Ce mercredi était, sans aucun doute, jour de joie dans la famille Erdimi avec la nouvelle de la libération en Egypte de l’opposant aux régimes des Deby. C’est pourtant sur intercession du président de la transition, le général Mahamat Debby Itno, que celui qui, de premier directeur de cabinet d’Idriss Deby Itno est devenu l’un des opposants les plus virulents et les plus craints de l’ancien président tchadien, est sorti de prison, bénéficiant d’une grâce présidentielle de la part du chef de l’Etat égyptien, le maréchal Abdel Fattah al-Sissi. Sortir son frère jumeau des geôles du pays des pharaons constituait l’une des conditions du chef rebelle Timan Erdimi qui vivait en exil au Qatar, pour sa participation au Dialogue national inclusif souverain (DNIS). Initiée par l’actuel homme fort de N’Djamena pour mener le Tchad vers une sortie de transition couronnée d’une nouvelle constitution et d’élections ouvertes, cette trouvaille était sensée rassembler, sous un grand arbre à palabre, toutes les composantes de la société tchadienne, des groupes politico-militaires aux partis politiques en passant par les religieux, les coutumiers, etc. Mais à peine lancée, le samedi 20 août, en grande pompe mais surtout avec ses imperfections organisationnelles, la machine s’est grippée dès les jours suivants.
Le nombre jugé pléthorique des participants et la non représentativité de certains, le dessein prêté au Dialogue de chercher à maintenir au pouvoir le chef de la junte militaire, le quota jugé excessif accordé aux mouvements et partisans du pouvoir, la contestation de la composition du présidium des travaux, la mise à l’écart, orchestrée selon les détracteurs du dialogue de partis comme «Les Transformateurs» de Succès Masra et de la coalition de l’opposition Wakit Tama, etc., ont constitué des boulets trop lourds au pied du DNIS. Et le Dialogue a marqué le pas au moins trois fois déjà, malgré l’implication active de pompiers tel le conseiller en charge de la sécurité nationale de l’émir du Qatar, Mohamed Bin Ahmed Al Mesned; l’ancien chef de la diplomatie burkinabè, Djibrill Bassolé qui était aussi représentant spécial de l’Organisation de la Conférence islamique (OCI) et médiateur conjoint de l’Union africaine et des Nations unies dans plusieurs crises en Afrique; et le Mauritanien Moustapha Ould Limam Chafi, conseiller spécial du président nigérien Mohamed Bazoum. Des crises importantes comme les manifestations interdites marquées par les arrestations musclées des militants du parti d’opposition «Les Transformateurs», qui ont suscité les condamnations de la communauté internationale, ont fortement hypothéqué la suite du processus.

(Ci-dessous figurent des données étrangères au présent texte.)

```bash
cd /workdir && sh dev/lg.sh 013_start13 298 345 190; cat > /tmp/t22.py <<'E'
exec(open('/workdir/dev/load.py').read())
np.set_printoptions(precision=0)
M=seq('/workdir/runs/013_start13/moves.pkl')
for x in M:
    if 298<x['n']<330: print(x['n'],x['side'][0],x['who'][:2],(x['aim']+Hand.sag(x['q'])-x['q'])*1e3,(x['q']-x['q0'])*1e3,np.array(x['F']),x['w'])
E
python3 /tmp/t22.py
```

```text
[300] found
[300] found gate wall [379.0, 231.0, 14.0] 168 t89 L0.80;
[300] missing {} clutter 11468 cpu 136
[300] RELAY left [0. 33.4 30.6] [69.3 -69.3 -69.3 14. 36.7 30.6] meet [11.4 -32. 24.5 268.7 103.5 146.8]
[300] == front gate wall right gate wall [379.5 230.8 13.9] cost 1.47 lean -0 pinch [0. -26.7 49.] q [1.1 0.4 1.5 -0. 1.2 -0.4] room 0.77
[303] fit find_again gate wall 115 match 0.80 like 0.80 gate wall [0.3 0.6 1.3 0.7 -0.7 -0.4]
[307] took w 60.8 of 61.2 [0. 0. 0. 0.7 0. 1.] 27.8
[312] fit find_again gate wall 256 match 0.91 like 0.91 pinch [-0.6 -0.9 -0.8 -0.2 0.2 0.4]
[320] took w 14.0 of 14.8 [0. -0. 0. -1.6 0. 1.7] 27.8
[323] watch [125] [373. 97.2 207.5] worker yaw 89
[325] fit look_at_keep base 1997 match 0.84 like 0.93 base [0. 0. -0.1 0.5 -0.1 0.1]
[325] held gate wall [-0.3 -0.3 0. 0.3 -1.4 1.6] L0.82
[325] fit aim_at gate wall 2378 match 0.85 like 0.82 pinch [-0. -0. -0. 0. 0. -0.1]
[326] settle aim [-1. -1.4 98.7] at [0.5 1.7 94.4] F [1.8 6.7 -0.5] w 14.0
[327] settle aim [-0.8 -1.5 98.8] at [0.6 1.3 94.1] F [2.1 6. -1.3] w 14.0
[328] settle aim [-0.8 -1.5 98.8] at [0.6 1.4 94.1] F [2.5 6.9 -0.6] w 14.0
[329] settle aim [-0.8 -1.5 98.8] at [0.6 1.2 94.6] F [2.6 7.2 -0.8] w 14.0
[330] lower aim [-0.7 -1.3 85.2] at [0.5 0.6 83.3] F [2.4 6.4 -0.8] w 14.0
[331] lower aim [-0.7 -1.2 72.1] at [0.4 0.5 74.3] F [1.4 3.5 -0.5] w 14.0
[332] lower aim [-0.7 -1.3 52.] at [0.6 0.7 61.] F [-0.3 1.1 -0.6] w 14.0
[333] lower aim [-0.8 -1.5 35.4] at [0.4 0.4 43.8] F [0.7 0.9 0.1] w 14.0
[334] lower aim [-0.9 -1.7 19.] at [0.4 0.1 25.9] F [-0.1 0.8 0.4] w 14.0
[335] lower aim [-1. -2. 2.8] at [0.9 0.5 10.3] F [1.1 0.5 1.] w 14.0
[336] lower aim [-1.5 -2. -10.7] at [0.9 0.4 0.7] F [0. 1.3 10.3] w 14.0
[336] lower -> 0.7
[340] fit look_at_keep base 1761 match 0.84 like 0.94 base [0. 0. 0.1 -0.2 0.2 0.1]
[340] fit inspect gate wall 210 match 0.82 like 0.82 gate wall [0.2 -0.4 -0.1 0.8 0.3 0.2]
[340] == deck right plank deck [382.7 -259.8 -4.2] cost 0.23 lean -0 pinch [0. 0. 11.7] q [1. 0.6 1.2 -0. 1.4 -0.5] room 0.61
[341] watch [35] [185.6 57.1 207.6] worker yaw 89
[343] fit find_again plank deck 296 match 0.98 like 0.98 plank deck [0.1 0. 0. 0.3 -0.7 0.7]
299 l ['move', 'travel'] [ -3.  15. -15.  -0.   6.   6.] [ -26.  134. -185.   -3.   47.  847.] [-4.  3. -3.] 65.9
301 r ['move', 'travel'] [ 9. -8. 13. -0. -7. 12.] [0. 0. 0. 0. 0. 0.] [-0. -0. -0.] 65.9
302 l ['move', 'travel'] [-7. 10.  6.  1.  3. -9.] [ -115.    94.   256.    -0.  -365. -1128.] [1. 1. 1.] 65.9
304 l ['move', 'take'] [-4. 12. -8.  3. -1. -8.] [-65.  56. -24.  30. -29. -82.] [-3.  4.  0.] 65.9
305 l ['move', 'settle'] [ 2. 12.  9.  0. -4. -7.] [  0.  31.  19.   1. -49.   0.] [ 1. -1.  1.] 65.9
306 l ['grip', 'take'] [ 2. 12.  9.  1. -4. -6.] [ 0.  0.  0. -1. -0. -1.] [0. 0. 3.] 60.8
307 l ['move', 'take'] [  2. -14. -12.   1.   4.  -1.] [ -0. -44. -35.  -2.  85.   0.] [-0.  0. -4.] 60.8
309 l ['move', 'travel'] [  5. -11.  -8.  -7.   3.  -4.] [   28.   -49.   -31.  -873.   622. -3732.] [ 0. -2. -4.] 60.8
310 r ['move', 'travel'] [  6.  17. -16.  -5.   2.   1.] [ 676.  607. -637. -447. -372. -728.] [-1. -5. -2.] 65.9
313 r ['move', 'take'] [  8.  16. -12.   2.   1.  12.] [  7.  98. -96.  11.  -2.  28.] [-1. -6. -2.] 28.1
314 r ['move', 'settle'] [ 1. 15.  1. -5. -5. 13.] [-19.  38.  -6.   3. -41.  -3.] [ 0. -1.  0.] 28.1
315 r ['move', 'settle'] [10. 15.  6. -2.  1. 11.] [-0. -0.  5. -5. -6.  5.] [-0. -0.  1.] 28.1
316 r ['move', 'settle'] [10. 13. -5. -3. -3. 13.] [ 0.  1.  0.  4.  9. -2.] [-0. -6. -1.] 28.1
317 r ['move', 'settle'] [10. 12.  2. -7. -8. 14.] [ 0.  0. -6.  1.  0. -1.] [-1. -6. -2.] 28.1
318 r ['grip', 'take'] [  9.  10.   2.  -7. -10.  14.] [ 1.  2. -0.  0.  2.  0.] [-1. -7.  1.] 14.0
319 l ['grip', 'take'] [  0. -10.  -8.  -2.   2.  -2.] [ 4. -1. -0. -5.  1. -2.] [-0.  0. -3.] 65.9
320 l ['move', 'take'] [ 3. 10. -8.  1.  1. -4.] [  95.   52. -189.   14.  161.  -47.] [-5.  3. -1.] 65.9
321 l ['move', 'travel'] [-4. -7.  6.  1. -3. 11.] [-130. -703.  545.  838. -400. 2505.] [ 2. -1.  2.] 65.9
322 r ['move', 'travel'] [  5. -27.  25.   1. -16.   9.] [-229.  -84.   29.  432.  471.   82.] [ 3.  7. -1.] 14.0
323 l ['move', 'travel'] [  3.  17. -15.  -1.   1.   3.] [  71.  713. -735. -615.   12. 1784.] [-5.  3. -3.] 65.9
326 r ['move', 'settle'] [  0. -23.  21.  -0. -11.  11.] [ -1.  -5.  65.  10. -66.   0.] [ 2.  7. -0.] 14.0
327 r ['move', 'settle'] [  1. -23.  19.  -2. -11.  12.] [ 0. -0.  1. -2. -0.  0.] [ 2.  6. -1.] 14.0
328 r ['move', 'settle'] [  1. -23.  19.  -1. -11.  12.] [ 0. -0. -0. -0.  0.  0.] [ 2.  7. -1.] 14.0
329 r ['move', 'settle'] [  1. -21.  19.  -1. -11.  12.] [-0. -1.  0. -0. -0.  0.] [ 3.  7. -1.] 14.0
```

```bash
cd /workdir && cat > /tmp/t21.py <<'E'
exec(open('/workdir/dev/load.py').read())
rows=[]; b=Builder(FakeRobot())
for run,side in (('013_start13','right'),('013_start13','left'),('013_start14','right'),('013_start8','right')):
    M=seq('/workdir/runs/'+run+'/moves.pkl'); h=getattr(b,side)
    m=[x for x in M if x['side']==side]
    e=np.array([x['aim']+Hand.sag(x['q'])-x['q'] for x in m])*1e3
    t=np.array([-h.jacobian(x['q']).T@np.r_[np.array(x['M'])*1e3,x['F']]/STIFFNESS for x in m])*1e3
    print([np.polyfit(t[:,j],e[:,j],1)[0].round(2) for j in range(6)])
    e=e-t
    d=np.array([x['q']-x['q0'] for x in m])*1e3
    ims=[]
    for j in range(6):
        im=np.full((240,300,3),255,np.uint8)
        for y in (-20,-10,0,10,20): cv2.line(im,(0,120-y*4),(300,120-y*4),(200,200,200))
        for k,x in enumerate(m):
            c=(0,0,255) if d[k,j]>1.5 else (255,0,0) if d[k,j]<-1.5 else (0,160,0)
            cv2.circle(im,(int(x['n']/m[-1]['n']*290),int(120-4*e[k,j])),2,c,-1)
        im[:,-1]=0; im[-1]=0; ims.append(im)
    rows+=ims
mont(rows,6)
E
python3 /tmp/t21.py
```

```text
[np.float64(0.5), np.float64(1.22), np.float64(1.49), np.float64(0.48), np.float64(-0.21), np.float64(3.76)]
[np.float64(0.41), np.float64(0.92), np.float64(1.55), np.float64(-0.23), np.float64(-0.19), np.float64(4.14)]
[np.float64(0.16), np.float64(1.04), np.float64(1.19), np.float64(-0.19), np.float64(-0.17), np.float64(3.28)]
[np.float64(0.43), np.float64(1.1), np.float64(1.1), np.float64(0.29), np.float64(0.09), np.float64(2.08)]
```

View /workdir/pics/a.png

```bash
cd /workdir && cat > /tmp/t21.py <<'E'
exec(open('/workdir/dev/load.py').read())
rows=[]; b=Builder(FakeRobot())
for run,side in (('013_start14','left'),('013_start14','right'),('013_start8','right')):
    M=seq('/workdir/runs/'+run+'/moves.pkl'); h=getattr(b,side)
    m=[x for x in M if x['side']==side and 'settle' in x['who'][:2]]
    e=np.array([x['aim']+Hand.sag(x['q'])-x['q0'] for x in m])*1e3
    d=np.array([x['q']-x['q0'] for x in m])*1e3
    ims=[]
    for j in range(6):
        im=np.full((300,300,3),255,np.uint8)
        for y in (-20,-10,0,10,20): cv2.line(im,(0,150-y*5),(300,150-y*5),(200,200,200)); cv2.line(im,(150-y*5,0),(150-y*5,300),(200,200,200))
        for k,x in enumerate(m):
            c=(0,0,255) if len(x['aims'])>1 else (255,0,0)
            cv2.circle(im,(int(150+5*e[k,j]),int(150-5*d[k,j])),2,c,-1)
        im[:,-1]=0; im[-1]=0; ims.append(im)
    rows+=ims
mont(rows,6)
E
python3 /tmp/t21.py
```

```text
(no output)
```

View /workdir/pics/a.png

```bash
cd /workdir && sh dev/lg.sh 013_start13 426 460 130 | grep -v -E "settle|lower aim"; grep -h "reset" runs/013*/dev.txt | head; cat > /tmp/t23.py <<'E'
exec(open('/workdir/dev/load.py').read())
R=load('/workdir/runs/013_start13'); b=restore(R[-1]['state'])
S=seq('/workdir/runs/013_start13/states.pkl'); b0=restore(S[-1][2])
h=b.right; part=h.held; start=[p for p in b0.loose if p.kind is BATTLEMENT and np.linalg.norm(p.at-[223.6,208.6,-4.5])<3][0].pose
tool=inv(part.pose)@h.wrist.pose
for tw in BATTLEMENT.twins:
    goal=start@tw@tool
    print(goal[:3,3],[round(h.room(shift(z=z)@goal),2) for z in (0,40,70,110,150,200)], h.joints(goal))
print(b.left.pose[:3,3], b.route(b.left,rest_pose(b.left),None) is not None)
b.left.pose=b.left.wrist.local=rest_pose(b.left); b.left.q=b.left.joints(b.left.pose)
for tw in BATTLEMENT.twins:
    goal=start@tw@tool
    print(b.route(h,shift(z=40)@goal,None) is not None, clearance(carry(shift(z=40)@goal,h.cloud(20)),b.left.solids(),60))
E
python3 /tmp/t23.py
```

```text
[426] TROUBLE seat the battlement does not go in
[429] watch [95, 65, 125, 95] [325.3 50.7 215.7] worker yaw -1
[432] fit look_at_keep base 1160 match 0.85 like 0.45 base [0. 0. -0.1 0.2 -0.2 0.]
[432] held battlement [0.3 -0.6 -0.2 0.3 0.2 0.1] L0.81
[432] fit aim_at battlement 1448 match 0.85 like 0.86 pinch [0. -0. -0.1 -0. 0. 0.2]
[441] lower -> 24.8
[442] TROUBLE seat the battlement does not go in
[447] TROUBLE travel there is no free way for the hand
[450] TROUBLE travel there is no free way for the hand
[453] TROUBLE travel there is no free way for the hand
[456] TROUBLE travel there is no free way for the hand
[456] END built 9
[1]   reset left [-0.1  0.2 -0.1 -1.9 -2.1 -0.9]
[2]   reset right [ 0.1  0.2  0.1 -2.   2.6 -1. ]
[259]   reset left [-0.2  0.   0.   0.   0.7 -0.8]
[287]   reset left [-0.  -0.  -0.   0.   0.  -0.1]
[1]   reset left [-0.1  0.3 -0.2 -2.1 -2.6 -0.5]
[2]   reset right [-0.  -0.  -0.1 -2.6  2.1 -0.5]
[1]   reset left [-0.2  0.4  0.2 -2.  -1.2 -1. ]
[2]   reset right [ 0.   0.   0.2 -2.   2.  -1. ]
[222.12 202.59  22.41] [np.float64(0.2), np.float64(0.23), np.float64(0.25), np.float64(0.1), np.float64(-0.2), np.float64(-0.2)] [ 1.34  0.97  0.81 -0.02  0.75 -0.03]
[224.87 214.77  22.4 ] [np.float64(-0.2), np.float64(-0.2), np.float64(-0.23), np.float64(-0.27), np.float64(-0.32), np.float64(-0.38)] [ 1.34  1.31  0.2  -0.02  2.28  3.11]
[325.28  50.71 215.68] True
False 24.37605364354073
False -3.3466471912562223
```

Sauf qu’un autre pompier, notamment le groupe dit des religieux et des ainés qui essaient de ramener au palais du 15 janvier les artisans du boycott du Dialogue est entré en jeu et dit avoir trouvé un accord avec ceux-ci, y compris la coalition Wakit Tama.
Si Wakit Tama, le groupe de l’appel du 1er- juin, et les partis «Les Démocrates» et «Une Nation pour tous» marquent leur accord pour aller au Dialogue, et isolent ainsi «Les Transformateurs», leurs conditions trouveront-elles oreille attentive auprès des autorités de la transition? Car, les réticents exigent la mise en place d’un nouveau présidium et que le quota des participants, notamment ceux ayant droit de vote, soit ramené à 800 au lieu du plus du millier à l’origine. En tout cas, les patrons de la transition, pour sauver le bébé DNIS, ont intérêt à lâcher également du lest. Toute chose qui pourrait bien remettre à plus tard, la reprise du dialogue prévue pour ce jeudi. Reprendra ou reprendra pas? C’est le gros doute qui plane autour du Dialogue national inclusif souverain qui va de rebondissement en rebondissement.